Справа от меня у пулемета лежал на месте второго номера, подающего пулеметную ленту, тиролец Руди. Я предусмотрительно вставил ленту в приемник, чтобы сразу же быть готовым к открытию огня. Два раза я дернул рукоятку затвора, первый патрон зашел в патронник.
Светящееся ночное небо побледнело. В низинах на лугах перед нами теперь стоял густой туман. Хорошо различавшаяся до этого цепь холмов на горизонте, позволявшая видеть на своем фоне очертания каждого чужеродного тела, полностью пропала. Было что-то призрачное в этих ночных бесшумных волнах тумана. Ветки с громким треском отламывались от деревьев и вызывали подозрение, что на них ступил чужой сапог. Густая листва осыпалась с деревьев с таким звуком, который днем слышался тихим шелестом, а теперь вызывал тревогу. Лиса проскользнула сквозь подлесок, и мы затаили дыхание.
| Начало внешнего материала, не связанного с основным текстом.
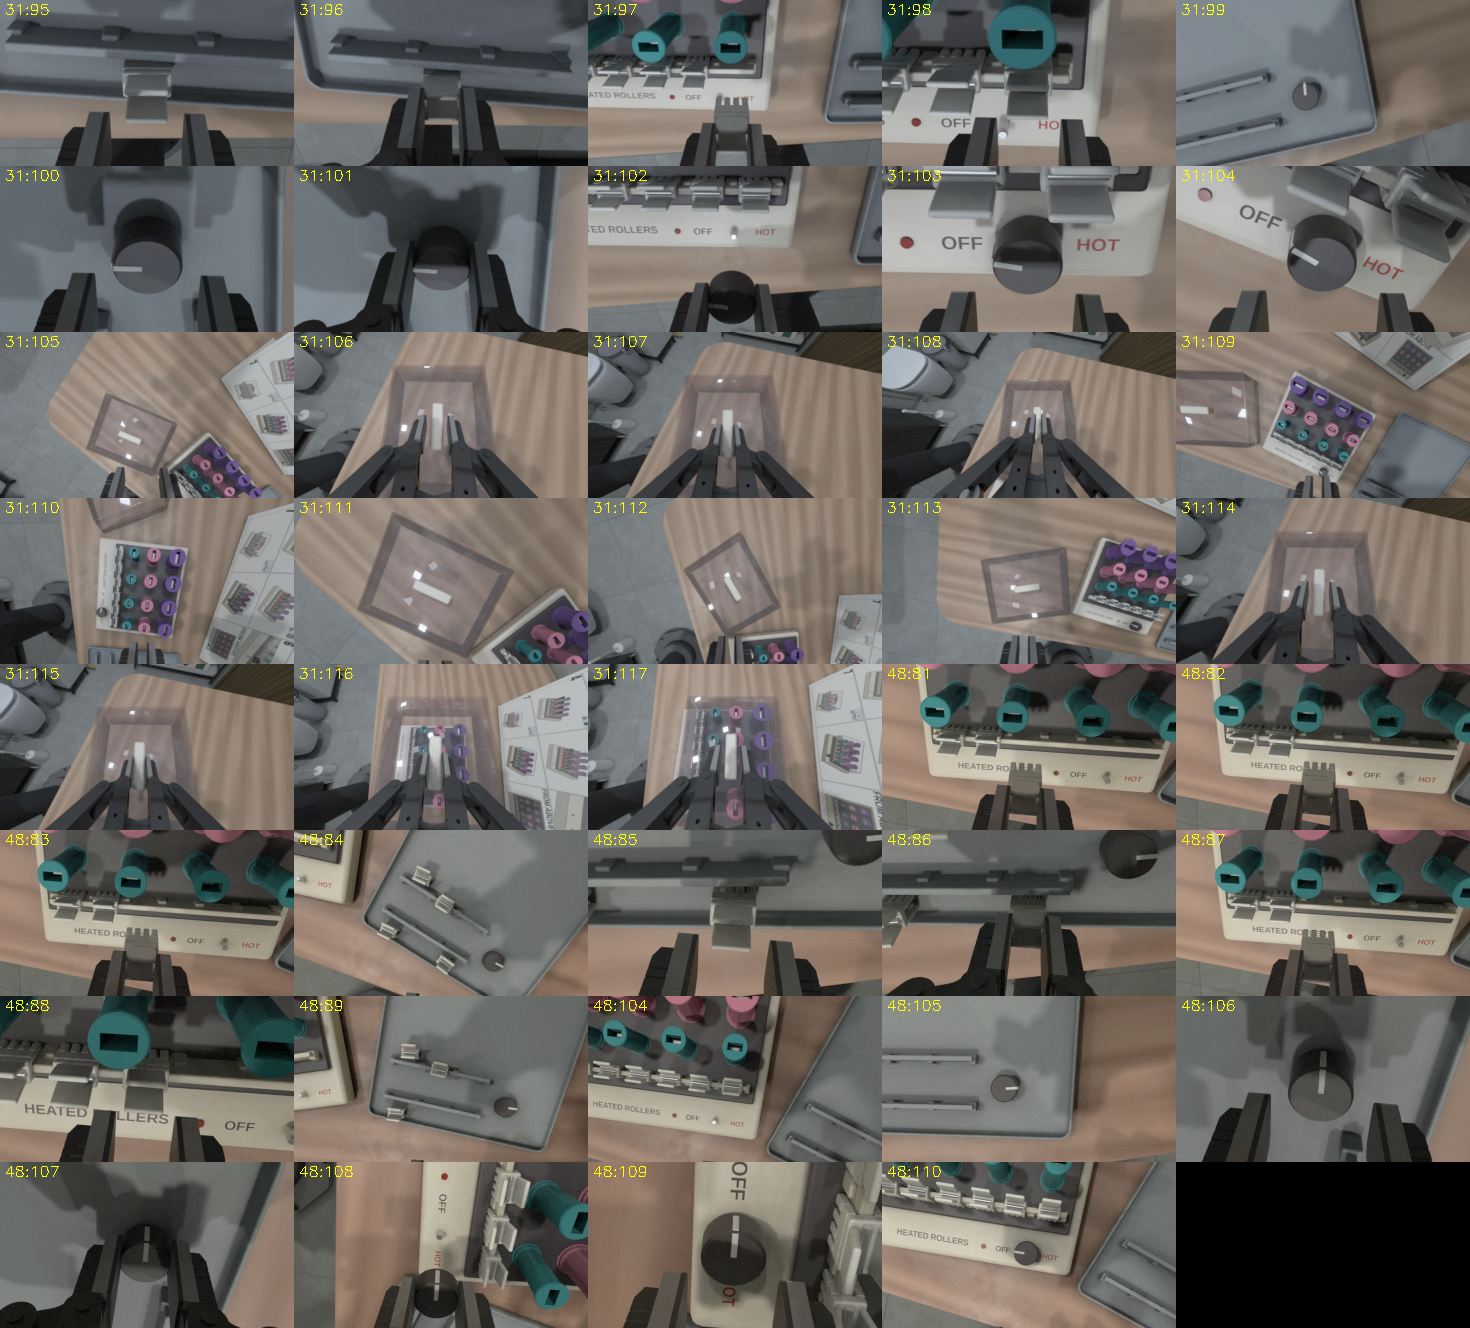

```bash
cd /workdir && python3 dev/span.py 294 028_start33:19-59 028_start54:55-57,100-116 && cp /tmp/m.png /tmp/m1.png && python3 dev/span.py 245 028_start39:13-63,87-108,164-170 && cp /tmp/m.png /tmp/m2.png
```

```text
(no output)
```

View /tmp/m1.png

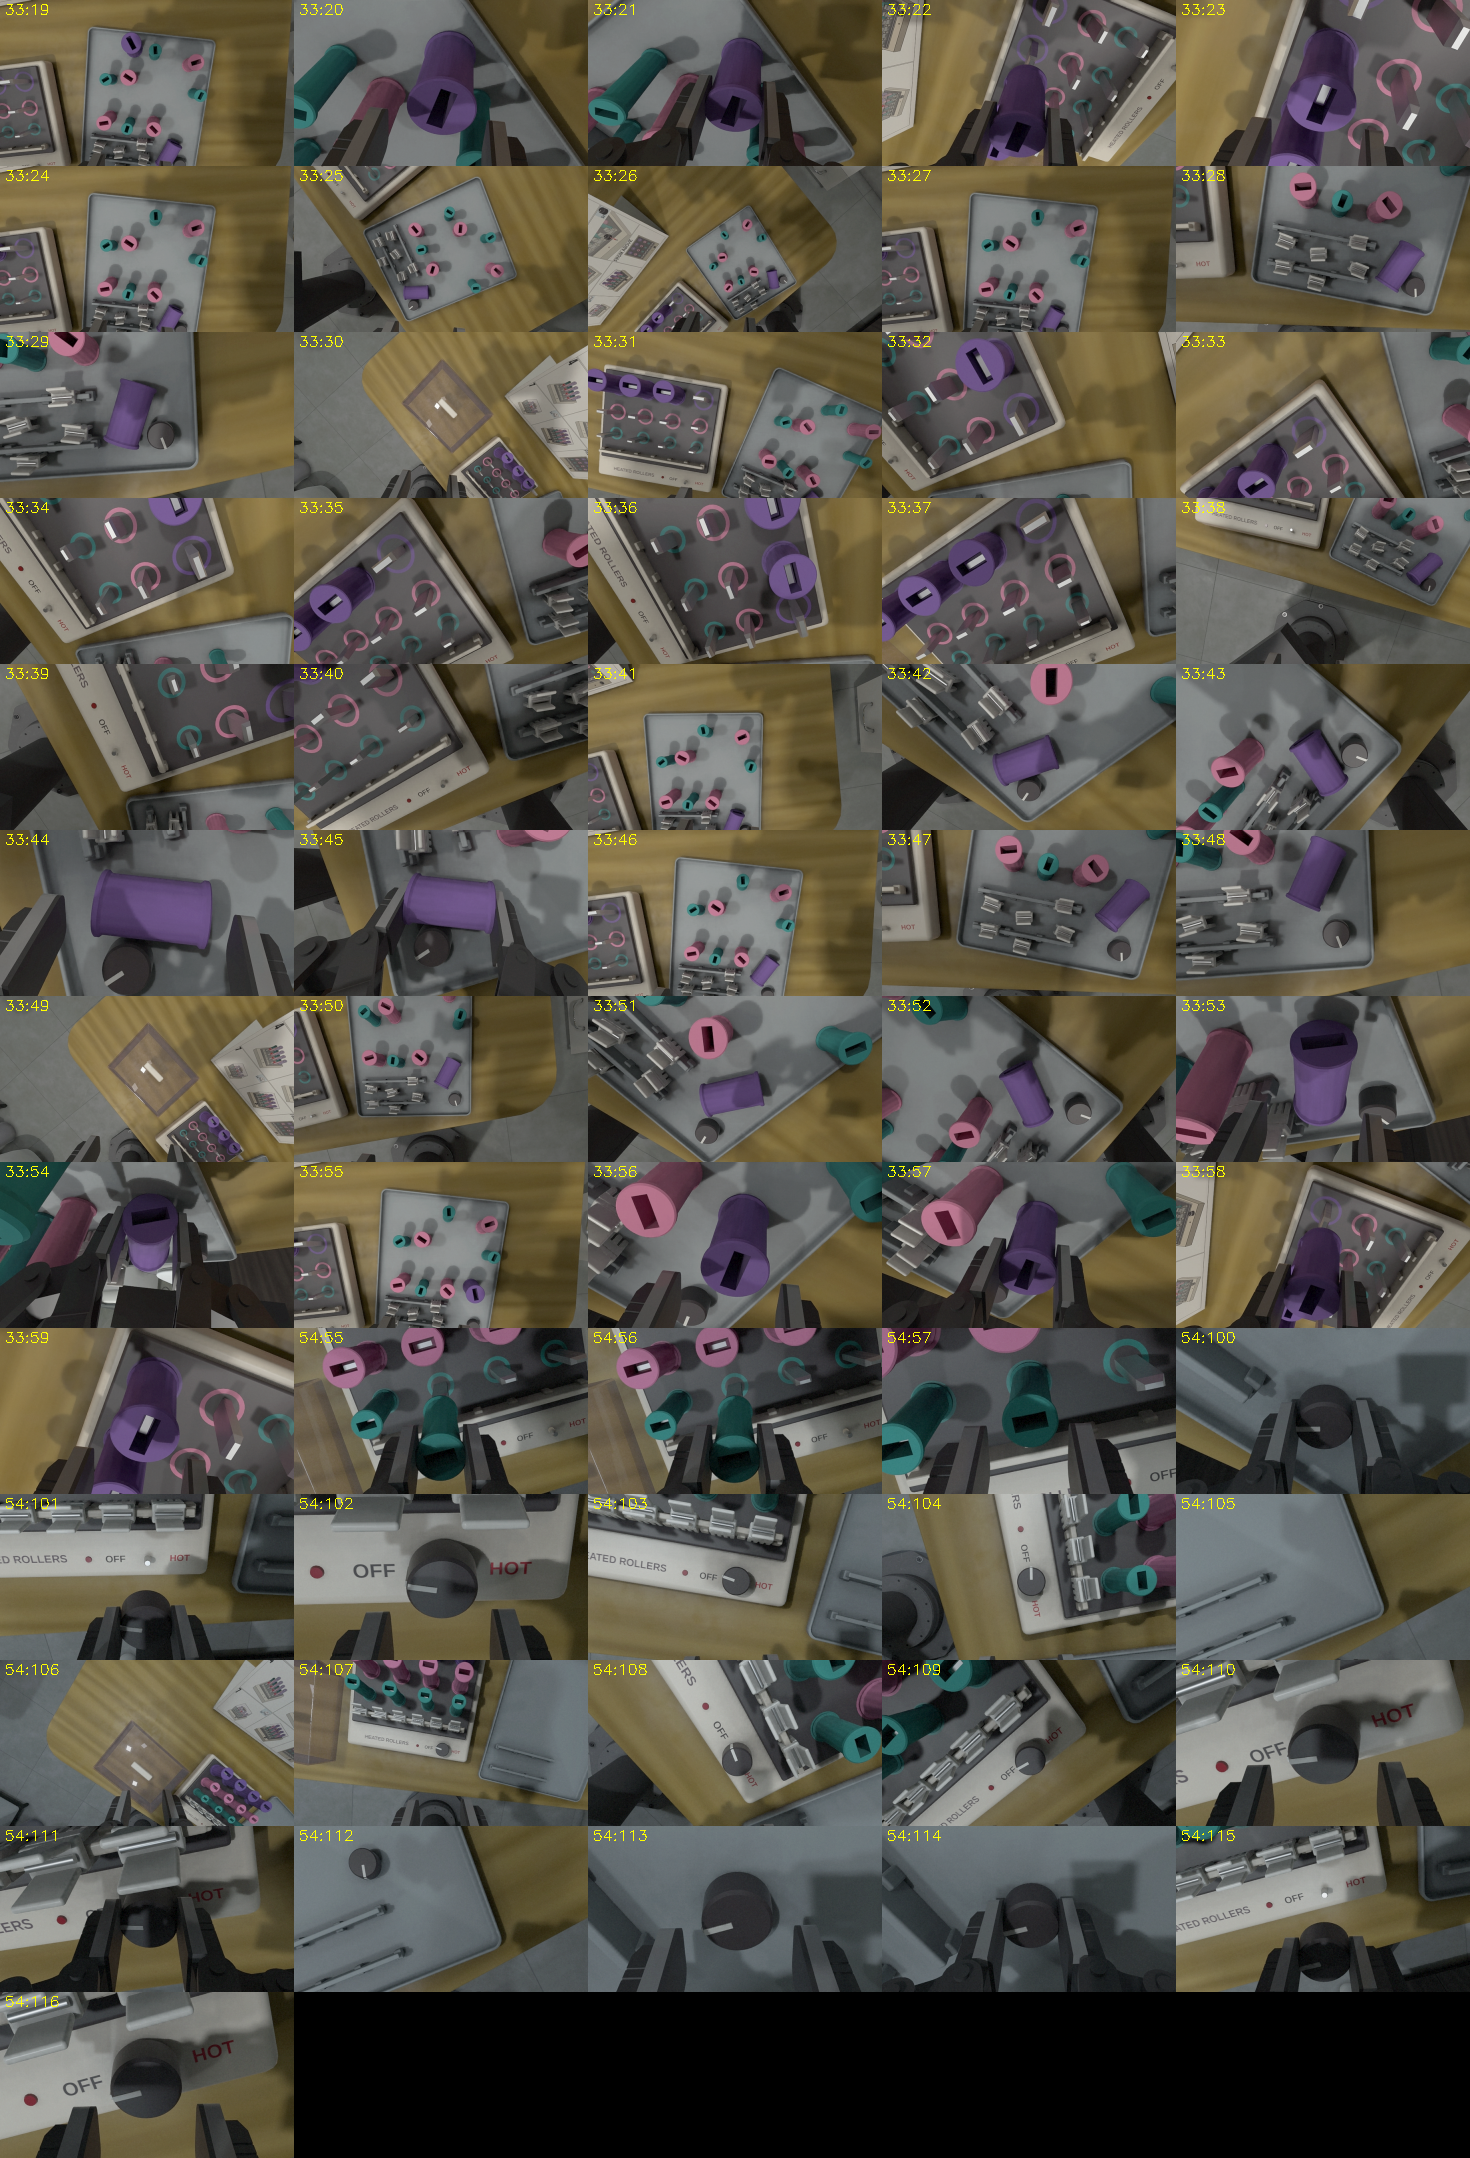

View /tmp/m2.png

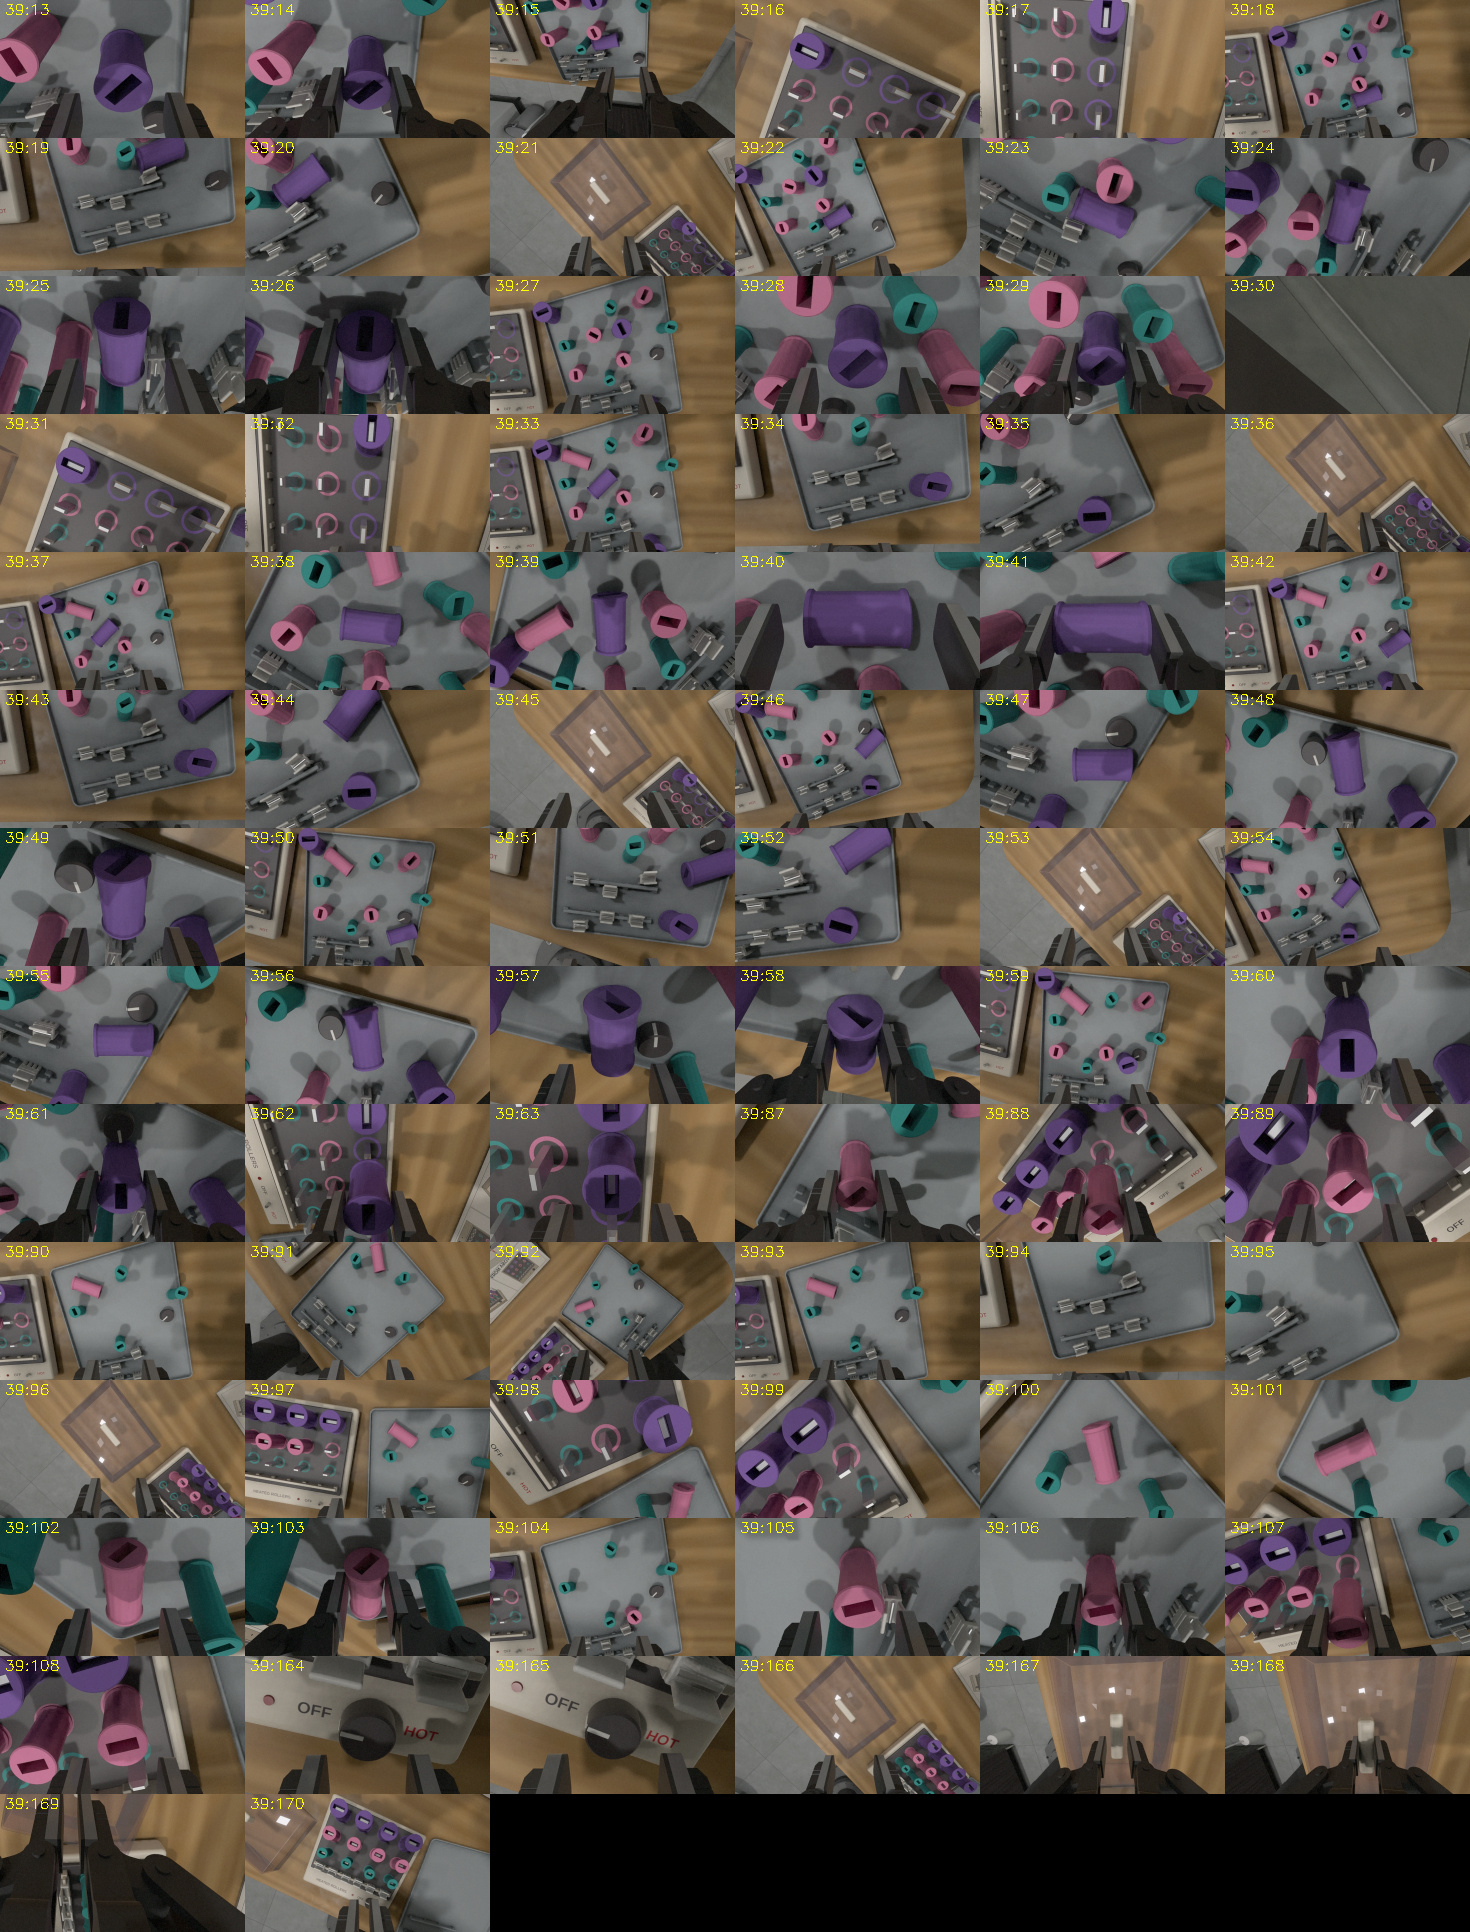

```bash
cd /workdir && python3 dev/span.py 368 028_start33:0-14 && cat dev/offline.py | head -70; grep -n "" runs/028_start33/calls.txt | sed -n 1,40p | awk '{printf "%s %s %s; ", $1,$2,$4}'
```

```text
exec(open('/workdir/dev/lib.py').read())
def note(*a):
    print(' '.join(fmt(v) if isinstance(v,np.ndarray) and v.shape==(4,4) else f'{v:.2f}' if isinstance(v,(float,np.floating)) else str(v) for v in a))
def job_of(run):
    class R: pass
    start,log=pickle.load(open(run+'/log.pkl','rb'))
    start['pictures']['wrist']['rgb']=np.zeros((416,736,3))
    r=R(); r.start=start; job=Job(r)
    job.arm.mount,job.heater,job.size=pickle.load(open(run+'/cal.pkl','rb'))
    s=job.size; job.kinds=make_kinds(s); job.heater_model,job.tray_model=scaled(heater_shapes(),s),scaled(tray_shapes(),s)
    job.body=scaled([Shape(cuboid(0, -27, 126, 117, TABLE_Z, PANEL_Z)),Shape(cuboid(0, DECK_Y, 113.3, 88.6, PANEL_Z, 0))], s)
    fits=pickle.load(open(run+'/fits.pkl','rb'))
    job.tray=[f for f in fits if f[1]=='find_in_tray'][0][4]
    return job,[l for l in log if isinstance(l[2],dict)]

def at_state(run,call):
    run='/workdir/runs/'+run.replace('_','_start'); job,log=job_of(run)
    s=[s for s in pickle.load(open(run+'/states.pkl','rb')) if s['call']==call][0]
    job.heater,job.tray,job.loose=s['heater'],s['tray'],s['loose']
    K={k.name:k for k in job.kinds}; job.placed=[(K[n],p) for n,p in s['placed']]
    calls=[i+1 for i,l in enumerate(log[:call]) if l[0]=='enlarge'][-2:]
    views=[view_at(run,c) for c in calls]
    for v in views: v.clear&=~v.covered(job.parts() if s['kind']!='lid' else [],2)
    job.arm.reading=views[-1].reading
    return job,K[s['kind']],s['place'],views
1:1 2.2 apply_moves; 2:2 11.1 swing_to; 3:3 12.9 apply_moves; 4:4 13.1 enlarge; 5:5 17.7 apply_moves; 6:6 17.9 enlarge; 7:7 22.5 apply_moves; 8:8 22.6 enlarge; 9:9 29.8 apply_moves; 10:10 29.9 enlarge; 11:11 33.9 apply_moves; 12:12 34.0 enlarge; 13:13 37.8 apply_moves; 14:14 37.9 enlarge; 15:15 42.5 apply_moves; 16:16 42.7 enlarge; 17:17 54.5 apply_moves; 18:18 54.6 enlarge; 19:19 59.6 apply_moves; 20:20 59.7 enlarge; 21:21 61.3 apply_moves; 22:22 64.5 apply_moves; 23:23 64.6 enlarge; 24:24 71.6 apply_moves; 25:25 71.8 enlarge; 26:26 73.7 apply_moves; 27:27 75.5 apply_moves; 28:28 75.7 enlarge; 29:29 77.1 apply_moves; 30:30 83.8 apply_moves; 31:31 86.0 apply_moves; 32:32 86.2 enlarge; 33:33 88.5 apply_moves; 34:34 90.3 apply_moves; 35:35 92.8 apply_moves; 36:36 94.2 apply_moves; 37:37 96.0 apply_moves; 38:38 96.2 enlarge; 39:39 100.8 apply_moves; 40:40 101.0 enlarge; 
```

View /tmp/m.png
Но что нам известно? Действительно ли это безобидно осыпающиеся с деревьев сучья и листва, и только ли это лиса? Наша задача — нести службу в дозоре и защищать наших товарищей от внезапного нападения. До деревни внизу всего несколько минут ходьбы.
Если наши коллеги с той стороны что-то подготовили, то мы в дозоре это должны заметить, чтобы предупредить товарищей, и те успеют принять меры.
Иногда в пелене тумана мне виделись образы, по очертаниям которых было невозможно определить, что это такое. Казалось, что я слышу шаги. Шаги ли это? То ли они подкрадываются к нам, то ли готовятся, то ли мне кажется.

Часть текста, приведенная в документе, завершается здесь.